Although many self-tolerance mechanisms exist, defects in a single checkpoint, such as AIRE, can lead to autoimmune disease. The clinical manifestation is nevertheless seen only after a latent period of many years and then only against a few proteins or organs. There are obvious parallels here with inherited defects in tumour-suppressor genes, favouring the view that successive and parallel tolerance checkpoints provide back-up mechanisms to control all but a few exceptional forbidden receptors. There seems to be hundreds of genes such as AIRE, BIM, ZAP70, CBLB, FAS and ROQUIN involved in these checkpoints, and most of the candidate genes are yet to be discovered on the basis of the rate at which new autoimmunity genes are currently being identified. Since heterozygous mutation in any one of these genes may predispose a person to autoimmunity, the sheer number of genes involved may collectively account for the 5% of people with autoimmune disease despite a low population frequency for heterozygous mutations in any one of these genes. Population-wide scans based on common DNA polymorphisms will not be effective tools to identify predisposing defects of this type: instead, exon resequencing of individuals with autoimmune disease will be required.
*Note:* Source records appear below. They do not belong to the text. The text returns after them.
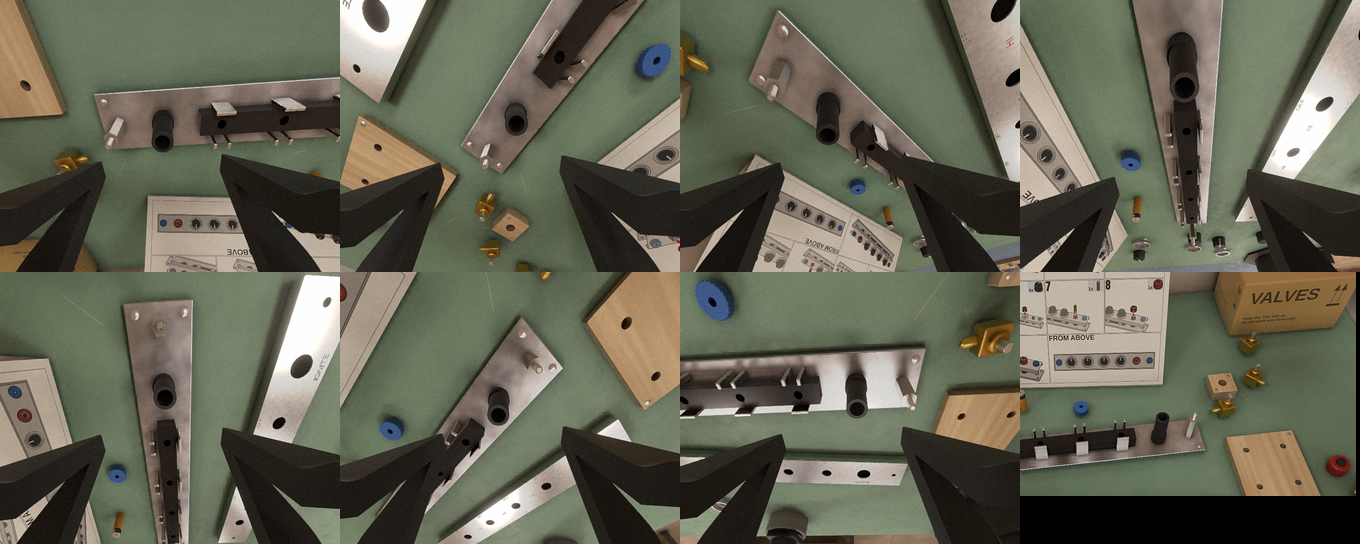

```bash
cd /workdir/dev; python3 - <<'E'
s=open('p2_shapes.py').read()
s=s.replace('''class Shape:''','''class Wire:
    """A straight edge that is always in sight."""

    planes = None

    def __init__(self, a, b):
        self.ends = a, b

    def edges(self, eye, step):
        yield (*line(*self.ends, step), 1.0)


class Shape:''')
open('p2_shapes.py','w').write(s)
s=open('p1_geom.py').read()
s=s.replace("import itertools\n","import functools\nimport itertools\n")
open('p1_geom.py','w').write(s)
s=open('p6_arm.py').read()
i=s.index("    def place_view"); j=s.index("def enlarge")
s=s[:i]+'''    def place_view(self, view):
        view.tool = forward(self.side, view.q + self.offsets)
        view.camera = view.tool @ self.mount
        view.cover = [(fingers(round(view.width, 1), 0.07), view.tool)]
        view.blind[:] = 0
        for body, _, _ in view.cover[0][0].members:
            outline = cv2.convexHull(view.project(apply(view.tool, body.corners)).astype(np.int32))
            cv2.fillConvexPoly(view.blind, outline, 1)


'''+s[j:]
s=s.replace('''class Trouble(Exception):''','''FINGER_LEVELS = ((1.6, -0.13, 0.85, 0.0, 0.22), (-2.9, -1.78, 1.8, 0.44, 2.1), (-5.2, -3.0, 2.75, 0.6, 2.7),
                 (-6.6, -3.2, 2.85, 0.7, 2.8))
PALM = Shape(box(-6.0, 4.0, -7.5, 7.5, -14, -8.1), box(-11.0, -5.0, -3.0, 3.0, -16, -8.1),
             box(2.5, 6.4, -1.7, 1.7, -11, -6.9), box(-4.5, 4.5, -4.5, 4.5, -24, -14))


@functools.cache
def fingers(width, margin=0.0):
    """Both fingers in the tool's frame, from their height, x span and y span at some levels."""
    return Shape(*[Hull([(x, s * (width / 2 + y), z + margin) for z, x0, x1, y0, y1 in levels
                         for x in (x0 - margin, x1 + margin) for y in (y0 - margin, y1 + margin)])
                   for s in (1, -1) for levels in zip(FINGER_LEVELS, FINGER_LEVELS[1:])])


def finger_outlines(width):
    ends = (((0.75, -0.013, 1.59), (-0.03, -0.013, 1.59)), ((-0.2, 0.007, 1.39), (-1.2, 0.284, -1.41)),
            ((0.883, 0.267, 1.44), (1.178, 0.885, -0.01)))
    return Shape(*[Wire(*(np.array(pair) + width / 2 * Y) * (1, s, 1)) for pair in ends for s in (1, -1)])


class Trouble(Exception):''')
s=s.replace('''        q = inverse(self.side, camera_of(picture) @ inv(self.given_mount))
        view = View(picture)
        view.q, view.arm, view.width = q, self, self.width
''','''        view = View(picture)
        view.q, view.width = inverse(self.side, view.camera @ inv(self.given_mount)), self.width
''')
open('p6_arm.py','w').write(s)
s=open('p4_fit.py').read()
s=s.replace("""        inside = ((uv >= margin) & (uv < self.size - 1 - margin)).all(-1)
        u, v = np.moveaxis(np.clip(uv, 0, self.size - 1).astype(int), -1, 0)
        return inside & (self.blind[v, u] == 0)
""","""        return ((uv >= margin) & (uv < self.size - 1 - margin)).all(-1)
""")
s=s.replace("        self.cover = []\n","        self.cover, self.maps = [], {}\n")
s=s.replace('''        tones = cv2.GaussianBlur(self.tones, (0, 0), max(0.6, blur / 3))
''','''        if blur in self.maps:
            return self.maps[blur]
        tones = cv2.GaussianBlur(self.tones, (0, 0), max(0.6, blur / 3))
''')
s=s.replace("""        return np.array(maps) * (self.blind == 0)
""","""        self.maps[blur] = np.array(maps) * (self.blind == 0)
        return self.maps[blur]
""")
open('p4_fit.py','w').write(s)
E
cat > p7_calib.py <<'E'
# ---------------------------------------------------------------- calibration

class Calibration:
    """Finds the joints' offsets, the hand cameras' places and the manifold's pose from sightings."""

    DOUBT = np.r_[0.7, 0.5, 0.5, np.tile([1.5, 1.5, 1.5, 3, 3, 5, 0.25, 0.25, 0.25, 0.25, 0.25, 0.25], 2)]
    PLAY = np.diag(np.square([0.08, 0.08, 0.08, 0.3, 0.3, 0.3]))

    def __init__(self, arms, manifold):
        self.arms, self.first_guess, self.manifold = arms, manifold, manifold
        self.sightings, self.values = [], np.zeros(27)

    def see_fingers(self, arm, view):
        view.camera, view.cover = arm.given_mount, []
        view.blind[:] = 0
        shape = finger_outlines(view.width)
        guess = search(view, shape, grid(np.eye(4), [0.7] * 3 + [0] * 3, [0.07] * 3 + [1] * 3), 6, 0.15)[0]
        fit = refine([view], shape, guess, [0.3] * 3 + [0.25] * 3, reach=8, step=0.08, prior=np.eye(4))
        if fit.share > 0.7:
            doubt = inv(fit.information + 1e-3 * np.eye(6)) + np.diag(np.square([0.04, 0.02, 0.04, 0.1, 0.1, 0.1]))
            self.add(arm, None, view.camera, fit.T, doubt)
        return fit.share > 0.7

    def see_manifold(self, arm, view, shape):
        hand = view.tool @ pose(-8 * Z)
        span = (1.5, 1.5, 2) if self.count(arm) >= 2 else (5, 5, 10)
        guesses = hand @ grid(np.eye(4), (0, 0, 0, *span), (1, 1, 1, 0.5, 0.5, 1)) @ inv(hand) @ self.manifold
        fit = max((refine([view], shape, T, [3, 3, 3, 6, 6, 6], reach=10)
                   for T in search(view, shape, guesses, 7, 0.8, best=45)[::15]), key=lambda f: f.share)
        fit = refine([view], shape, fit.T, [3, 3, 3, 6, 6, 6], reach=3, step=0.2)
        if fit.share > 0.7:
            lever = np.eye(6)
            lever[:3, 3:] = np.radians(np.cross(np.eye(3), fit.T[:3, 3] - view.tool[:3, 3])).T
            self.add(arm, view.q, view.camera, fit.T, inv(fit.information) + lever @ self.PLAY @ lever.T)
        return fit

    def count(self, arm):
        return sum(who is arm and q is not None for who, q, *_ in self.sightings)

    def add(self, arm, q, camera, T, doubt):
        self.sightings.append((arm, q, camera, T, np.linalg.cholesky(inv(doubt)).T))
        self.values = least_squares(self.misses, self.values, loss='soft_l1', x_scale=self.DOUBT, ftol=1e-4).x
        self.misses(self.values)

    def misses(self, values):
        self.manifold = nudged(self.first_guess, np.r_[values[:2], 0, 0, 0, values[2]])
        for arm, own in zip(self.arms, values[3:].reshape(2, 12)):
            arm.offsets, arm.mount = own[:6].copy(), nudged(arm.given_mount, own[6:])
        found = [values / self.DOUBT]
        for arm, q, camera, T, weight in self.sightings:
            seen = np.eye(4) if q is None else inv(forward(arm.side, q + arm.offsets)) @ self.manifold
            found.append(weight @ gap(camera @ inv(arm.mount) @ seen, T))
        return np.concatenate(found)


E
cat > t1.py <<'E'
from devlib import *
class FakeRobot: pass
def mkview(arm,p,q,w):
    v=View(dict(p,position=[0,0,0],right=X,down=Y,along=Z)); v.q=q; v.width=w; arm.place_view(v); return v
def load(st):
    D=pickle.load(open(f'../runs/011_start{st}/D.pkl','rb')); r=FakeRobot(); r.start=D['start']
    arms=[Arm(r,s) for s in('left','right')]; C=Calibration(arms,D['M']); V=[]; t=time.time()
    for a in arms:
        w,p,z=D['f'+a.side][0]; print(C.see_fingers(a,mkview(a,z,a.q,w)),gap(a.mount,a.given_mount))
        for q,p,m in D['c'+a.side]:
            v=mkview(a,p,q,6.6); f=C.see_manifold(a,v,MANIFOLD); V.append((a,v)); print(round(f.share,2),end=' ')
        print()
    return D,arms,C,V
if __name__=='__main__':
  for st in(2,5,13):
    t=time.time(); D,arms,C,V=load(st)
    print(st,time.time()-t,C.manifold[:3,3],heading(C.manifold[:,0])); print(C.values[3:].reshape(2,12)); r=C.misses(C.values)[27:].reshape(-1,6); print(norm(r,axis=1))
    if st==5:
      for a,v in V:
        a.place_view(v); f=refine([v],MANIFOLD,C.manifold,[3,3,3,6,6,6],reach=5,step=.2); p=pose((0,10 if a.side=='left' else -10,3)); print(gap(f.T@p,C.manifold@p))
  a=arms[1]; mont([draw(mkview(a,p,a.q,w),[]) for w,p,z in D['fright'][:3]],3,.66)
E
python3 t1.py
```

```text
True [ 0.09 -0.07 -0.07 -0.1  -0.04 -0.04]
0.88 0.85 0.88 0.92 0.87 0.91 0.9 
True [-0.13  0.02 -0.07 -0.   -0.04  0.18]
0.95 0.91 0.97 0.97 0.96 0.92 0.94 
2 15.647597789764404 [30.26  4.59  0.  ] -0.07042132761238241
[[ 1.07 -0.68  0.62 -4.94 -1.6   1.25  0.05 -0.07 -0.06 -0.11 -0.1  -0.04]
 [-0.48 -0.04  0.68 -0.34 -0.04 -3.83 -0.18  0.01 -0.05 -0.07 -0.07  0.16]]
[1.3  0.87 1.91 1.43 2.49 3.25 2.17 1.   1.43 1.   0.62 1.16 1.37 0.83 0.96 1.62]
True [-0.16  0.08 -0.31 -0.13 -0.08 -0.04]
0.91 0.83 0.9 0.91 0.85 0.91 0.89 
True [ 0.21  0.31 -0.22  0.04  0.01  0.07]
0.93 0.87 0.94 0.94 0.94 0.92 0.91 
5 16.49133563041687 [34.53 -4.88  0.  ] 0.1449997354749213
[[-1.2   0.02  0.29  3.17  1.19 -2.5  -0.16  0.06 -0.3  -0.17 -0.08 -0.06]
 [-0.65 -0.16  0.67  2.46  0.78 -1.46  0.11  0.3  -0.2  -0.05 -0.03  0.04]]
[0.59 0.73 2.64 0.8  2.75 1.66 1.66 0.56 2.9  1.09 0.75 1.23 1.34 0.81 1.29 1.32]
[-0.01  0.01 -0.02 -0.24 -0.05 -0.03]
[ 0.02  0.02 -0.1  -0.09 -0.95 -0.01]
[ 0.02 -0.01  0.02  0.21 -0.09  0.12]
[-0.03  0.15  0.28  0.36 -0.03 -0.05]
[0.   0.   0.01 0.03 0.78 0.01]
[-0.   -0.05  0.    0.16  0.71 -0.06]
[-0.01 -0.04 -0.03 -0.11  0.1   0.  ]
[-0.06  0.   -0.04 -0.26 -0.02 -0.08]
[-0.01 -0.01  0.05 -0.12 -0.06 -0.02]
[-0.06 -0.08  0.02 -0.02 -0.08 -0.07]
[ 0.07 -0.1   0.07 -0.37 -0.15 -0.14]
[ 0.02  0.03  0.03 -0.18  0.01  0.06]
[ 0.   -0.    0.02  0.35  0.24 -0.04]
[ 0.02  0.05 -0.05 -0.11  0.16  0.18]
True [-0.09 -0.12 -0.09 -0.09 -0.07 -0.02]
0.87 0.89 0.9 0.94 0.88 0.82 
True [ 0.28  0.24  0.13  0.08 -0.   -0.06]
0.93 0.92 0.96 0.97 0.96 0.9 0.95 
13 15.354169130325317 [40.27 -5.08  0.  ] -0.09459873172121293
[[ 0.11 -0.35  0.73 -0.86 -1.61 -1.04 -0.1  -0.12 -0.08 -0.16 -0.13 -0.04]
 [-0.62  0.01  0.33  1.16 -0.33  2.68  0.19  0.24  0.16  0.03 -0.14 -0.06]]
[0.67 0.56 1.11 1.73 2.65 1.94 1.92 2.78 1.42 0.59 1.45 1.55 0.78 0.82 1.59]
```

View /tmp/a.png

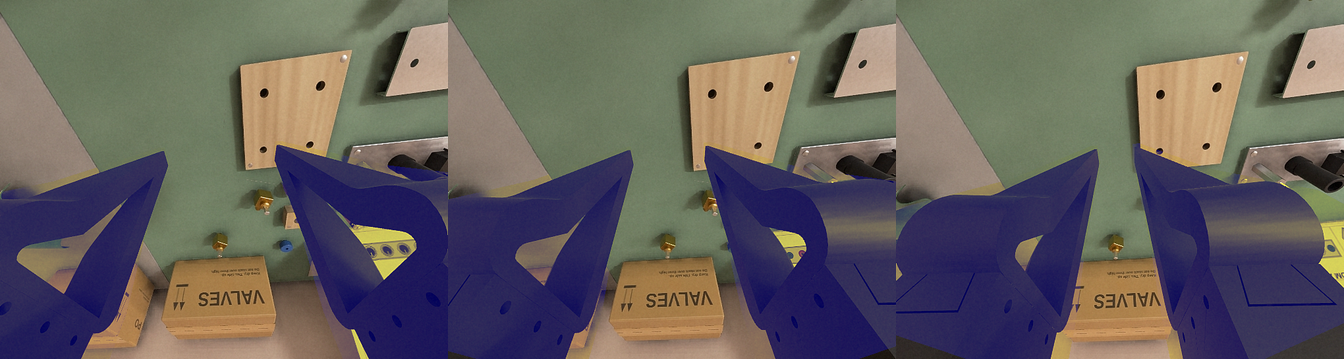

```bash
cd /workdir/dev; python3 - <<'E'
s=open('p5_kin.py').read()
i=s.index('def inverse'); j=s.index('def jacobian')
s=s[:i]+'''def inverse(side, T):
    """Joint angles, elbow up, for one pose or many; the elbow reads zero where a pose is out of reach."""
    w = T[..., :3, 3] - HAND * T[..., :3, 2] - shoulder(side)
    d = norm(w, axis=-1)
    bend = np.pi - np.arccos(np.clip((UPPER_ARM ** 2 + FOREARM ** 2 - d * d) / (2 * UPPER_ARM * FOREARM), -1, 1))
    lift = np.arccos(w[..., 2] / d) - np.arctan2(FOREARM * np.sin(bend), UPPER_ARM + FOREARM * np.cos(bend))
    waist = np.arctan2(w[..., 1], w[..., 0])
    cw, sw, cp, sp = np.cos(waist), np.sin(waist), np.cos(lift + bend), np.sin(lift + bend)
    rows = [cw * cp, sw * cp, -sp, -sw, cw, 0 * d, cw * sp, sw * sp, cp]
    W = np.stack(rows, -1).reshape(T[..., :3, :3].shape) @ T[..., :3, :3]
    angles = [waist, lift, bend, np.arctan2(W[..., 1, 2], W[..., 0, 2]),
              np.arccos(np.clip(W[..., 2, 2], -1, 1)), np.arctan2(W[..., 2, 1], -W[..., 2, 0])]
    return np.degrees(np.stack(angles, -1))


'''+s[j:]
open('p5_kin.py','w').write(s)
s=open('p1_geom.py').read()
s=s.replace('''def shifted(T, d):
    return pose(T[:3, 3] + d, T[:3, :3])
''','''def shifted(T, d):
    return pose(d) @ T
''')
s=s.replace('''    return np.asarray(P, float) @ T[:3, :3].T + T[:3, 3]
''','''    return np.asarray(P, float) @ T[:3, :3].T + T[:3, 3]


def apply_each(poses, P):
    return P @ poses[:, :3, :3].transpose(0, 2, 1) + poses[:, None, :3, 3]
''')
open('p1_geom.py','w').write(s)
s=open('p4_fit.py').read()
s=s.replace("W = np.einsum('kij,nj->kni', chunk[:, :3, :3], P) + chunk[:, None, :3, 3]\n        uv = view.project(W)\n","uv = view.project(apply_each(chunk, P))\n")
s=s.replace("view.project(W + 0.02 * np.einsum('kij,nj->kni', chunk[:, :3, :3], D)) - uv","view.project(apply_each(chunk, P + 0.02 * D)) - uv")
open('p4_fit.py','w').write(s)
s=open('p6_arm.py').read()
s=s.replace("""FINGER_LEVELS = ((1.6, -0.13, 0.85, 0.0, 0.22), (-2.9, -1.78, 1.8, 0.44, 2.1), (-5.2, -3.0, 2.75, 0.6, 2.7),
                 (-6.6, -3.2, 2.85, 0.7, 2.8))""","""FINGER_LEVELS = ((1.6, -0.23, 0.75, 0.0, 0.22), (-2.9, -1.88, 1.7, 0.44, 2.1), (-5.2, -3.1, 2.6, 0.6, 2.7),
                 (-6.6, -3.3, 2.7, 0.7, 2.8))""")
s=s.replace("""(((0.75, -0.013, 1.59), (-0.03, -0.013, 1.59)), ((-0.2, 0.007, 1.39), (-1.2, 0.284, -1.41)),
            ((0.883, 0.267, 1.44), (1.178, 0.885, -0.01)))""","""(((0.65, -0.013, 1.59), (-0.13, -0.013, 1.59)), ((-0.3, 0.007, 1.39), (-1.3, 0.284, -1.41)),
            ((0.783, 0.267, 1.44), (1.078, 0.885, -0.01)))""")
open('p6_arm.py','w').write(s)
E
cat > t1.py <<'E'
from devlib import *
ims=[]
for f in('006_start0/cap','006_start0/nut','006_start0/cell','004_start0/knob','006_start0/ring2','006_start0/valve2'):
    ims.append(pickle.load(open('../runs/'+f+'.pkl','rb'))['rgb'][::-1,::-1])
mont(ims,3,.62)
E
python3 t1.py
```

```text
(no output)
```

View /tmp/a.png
Regardless of whether predisposition to autoimmunity is caused by rare or common genetic variants, interventions aimed at preventing or treating autoimmunity will need to be tailored to correct weak cellular checkpoints, shore up back-up mechanisms and avoid doing more harm by interfering with these mechanisms and thus exacerbating the breakthrough of forbidden receptors. The development of thyroid autoimmunity through lymphopenia as a result of antibody therapy in multiple sclerosis patients72 and the development of systemic autoimmunity when B7 molecules are blocked in experimental animals17 highlight the risks. Well-targeted interventions require a more complete map of the cellular mechanisms and genes underpinning self tolerance, and more ways to test for individual variation. The conserved genes and proteins now laid out by mammalian genome sequencing, and the relative ease of moving back and forward between human and rodent gene analysis, provide the vehicle for solving both of these challenges.